- News -
Published April 16, 2020
A recent study published by the Proceedings of the National Academy of Sciences of the United States of America (PNAS) has shown that the European Emissions Trading System (EU ETS) has been able to reduce CO2 emissions despite low prices.
The EU ETS is a cap-and-trade scheme that allows governments to set allowable total emissions and issue tradable emission permits (each one ‘worth’ one tonne of CO2), which can then be used as currency in carbon markets. The system is the cornerstone of the EU’s carbon emissions reduction initiative under the Kyoto Protocol.
The study follows a recent report by the Organisation for Economic Cooperation and Development (OECD) wherein concerns were raised concerns that cheap permits would not be enough of an incentive for polluters to reduce carbon emissions and invest in abatement technology. This is due to a widely held belief that carbon markets require high prices to reduce emissions but are often considered to be set.

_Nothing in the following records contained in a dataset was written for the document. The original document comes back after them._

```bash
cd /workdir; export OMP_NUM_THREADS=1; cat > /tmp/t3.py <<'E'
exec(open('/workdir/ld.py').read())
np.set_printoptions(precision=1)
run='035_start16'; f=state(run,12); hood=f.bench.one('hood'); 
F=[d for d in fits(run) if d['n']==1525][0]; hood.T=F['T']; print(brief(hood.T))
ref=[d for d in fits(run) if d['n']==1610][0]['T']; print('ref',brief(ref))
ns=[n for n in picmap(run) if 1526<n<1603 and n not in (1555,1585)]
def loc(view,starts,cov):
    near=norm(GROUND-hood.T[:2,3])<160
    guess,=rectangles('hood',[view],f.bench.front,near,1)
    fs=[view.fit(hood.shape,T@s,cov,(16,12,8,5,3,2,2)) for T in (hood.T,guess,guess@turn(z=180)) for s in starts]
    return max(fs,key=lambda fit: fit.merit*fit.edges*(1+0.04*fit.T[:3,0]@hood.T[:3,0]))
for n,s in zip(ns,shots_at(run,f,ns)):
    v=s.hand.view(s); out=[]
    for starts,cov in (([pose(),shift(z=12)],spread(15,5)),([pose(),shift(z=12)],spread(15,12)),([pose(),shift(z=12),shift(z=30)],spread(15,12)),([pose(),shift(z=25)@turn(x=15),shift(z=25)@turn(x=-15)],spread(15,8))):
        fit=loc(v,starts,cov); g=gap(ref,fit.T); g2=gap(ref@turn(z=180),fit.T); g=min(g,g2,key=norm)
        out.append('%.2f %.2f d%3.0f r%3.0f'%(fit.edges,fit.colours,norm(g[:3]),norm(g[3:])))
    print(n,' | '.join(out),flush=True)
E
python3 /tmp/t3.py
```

However, PNAS cited several studies that have found that some regulated firms were not deterred by low EU ETS pricing and have gone on to control their emissions, whether through reductions or abatement. In fact, in the PNAS study, it was found that, between 2008 and 2016, EU ETS saved around 1.2 billion tonnes of CO2, which accounts for close to half of the EU governments’ commitments under the Kyoto Protocol.
It is important to note that the estimated emission reductions are on top of any emission reductions that may have occurred during the 2007/2008 financial crisis, when there was reduced economic output. The research also pointed out that some of the reductions may be due to production being moved outside of the EU, possibly into countries where there are no carbon markets, often referred to as carbon leakage.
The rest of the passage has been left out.